Onlangs zag ik de tegenlicht-documentaire “De kapitale kracht van geluk” over Ricardo Semler. Hij is CEO van de succesvolle machinefabriek Semco in Brazilië. Nadat Ricardo dit bedrijf van zijn vader overnam, viel hij na enkele jaren flauw van vermoeidheid. Toen besloot hij dat het anders moest: hij wilde een bedrijf zonder de gangbare kostschoolmentaliteit en militaire discipline. Een bedrijf waarin de werknemers het zélf voor het zeggen hebben, en waarbij er een optimale balans is tussen werk en privéleven. Een bedrijf met het enthousiasme waarmee Google ooit vanuit een garage begon, maar dan in het groot. Dus zo min mogelijk regels, en medezeggenschap voor iedereen. De werknemers delen in de winst, bepalen zelf hun werktijden, en beoordelen en kiezen zelf hun leidinggevenden. Het is een industriële democratie, vergelijkbaar met die in het Amerikaanse bedrijf Morning Star Company, waarover ik in een eerdere column schreef. Als je mensen maximale vrijheid en mede-beslissingsbevoegdheid geeft, dan blijken zij zich vanzelf optimaal in te zetten voor het beste gezamenlijke resultaat. Ricardo, die vroeger in een rockband speelde, vergelijkt dat met een gitaarspeler die zijn of haar solo’s altijd zal afstemmen op hetgeen de rest doet, en die ook uit zichzelf bijleert.
Ongetwijfeld zal de achtergrond van het succes van Semco – doe wat je wilt, in je eigen tempo, als het werk maar gereed komt - vaak worden overdreven. Wat er kan gebeuren in een sociale gemeenschap die volledig uitgaat van de goede intenties van iedereen, wordt namelijk treffend beschreven in de roman Meander van Tessa de Loo. Hoe Semco dat ondervangt, blijft onduidelijk.

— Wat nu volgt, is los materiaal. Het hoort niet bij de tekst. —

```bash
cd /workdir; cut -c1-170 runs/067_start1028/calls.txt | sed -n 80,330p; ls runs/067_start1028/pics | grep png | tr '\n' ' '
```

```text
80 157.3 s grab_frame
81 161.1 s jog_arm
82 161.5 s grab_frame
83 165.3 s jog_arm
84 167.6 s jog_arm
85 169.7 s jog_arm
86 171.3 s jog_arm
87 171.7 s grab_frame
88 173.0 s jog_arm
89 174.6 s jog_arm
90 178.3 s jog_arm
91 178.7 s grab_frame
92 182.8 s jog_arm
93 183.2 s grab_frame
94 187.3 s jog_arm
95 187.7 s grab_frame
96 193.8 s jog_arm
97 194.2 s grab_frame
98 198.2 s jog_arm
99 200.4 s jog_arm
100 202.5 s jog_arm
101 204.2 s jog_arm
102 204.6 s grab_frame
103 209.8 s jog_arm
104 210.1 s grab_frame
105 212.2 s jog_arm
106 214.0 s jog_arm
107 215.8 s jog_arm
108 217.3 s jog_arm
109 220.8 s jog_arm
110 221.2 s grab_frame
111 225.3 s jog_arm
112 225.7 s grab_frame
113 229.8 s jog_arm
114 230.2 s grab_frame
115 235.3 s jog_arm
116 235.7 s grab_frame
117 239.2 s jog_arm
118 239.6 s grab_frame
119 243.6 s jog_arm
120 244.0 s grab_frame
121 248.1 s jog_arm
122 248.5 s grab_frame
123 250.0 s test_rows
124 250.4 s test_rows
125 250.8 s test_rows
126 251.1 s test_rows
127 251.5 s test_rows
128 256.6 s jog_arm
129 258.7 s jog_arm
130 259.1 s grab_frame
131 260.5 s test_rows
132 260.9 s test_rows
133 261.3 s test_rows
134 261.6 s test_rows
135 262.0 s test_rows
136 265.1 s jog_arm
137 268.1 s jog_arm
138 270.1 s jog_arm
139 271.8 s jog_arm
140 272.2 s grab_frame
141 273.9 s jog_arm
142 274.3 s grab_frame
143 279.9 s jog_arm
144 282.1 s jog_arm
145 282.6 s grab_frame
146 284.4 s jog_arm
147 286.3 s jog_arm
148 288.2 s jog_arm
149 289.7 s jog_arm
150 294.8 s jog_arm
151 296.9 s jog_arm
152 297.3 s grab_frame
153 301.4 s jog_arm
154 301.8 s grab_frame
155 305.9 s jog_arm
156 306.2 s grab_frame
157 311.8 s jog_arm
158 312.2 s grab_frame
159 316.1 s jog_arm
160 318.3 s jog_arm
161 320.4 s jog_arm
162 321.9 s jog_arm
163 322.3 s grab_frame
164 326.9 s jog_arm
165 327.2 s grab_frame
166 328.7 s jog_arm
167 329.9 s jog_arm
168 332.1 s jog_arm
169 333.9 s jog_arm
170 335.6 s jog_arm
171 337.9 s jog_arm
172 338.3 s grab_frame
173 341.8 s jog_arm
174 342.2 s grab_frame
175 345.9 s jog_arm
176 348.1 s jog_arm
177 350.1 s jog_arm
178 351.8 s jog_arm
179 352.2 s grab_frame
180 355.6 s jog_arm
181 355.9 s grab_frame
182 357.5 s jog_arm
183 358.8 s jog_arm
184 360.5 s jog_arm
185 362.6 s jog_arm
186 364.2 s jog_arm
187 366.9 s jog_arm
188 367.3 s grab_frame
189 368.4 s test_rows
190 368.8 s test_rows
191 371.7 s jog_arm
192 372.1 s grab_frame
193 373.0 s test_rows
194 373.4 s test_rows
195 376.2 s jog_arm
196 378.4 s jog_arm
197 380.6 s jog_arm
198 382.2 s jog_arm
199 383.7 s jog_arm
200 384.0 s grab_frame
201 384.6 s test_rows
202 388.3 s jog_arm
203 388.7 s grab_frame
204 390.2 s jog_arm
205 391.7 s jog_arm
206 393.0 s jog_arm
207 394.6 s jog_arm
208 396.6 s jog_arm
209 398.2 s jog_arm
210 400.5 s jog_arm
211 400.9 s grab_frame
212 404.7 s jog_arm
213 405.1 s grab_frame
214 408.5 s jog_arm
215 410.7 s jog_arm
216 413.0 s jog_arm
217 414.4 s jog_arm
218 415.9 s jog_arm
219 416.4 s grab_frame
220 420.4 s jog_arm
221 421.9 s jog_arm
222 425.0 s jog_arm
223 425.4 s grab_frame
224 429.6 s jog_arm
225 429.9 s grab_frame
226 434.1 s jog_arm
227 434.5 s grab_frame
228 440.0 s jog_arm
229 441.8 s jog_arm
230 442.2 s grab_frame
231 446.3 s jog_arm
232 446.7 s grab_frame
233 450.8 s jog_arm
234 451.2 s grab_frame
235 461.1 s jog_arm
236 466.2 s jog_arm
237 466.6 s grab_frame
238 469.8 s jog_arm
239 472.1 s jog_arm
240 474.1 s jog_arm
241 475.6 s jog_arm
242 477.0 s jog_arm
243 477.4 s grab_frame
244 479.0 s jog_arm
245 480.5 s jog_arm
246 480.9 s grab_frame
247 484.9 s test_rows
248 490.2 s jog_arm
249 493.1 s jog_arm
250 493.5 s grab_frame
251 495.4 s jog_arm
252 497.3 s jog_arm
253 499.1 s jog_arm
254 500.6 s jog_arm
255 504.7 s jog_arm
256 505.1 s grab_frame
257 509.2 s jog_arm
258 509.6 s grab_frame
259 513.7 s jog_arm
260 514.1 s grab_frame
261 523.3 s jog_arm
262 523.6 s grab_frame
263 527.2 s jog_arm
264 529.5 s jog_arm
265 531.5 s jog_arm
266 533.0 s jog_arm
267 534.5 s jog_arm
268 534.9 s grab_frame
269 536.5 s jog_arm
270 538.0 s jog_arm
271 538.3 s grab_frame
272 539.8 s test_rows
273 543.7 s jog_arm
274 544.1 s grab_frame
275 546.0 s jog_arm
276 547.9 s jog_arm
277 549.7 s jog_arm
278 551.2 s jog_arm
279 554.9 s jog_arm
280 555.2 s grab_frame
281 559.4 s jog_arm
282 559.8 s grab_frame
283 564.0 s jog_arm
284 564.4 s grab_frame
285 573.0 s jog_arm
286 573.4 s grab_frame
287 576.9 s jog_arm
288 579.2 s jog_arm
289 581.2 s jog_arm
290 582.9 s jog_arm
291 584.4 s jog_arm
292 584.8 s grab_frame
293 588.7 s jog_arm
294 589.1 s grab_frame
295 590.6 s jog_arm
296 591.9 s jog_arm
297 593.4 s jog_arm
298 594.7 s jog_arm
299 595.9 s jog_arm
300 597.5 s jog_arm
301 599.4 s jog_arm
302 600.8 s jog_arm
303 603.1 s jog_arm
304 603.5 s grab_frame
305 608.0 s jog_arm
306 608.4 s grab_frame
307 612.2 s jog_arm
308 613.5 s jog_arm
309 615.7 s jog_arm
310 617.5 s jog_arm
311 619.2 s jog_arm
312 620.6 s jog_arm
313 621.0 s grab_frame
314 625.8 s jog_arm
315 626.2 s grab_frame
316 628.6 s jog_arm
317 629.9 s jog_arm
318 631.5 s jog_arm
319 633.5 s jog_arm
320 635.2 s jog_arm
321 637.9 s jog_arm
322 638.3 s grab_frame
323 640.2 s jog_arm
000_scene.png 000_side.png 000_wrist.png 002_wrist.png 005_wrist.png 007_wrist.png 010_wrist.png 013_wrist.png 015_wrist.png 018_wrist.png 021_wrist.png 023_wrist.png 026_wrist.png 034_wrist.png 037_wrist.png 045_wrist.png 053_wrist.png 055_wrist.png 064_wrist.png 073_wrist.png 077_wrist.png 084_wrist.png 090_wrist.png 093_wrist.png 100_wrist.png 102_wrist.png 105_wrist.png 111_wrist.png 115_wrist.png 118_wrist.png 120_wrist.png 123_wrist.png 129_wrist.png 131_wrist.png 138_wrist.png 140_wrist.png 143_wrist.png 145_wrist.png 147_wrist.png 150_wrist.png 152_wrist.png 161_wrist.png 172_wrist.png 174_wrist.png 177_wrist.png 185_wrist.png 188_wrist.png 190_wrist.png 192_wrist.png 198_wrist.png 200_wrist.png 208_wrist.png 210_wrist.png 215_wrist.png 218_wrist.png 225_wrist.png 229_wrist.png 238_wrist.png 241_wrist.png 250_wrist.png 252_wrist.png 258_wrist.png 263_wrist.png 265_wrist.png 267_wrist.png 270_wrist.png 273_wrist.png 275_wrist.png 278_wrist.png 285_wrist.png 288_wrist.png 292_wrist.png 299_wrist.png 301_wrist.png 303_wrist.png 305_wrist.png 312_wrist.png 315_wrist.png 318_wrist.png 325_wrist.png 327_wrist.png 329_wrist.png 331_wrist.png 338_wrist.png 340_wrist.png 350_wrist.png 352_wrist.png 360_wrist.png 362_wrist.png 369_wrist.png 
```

Toch vallen er wel degelijk lessen te trekken. Een Lean organisatie is feitelijk een sociaal netwerk, waarin iedereen ziet hoe zijn of haar activiteiten bijdragen aan het eindresultaat. Jannes Slomp ging onlangs bij zijn intreerede als lector aan de HAN nog een stap verder: Hij ziet het creëren van sequentiële afhankelijkheden, bijvoorbeeld via Kanban naar ook in de relatie tussen managers en productiemedewerkers, zelfs als het geheim van World Class organisaties.
Daar kleeft in mijn ogen echter wel een risico aan: Hoe voorkom je monotonie en hoe zorg je dat de mensen hun capaciteiten maximaal kunnen ontplooien? De hamvraag is dus: hoe geef je maximale vrijheid en werkvreugde in gebondenheid. De eerdergenoemde gitaarspeler zal zich immers toch moeten schikken in het ‘productieritme’ van de band.
Dit is een kopie van mijn column in de nieuwsbrief procesverbeteren.nl van maart 2013,
open voor discussie!
Jaap van Ede
Als je wilt dat mensen zich maximaal inzetten, dan is het van cruciaal belang dat zij het gevoel hebben een zinvolle bijdrage te leveren aan de maatschappij. Sterker nog, die prikkel blijkt zo sterk, dat ze dat zelfs deels onbetaald willen doen. Het succes van open source software bewijst dat.
Onlangs zag ik de tegenlicht-documentaire “De kapitale kracht van geluk” over Ricardo Semler. Hij is CEO van de succesvolle machinefabriek Semco in Brazilië. Nadat Ricardo dit bedrijf van zijn vader overnam, viel hij na enkele jaren flauw van vermoeidheid. Toen besloot hij dat het anders moest: hij wilde een bedrijf zonder de gangbare kostschoolmentaliteit en militaire discipline. Een bedrijf waarin de werknemers het zélf voor het zeggen hebben, en waarbij er een optimale balans is tussen werk en privéleven. Een bedrijf met het enthousiasme waarmee Google ooit vanuit een garage begon, maar dan in het groot. Dus zo min mogelijk regels, en medezeggenschap voor iedereen. De werknemers delen in de winst, bepalen zelf hun werktijden, en beoordelen en kiezen zelf hun leidinggevenden. Het is een industriële democratie, vergelijkbaar met die in het Amerikaanse bedrijf Morning Star Company, waarover ik in een eerdere column schreef. Als je mensen maximale vrijheid en mede-beslissingsbevoegdheid geeft, dan blijken zij zich vanzelf optimaal in te zetten voor het beste gezamenlijke resultaat. Ricardo, die vroeger in een rockband speelde, vergelijkt dat met een gitaarspeler die zijn of haar solo’s altijd zal afstemmen op hetgeen de rest doet, en die ook uit zichzelf bijleert.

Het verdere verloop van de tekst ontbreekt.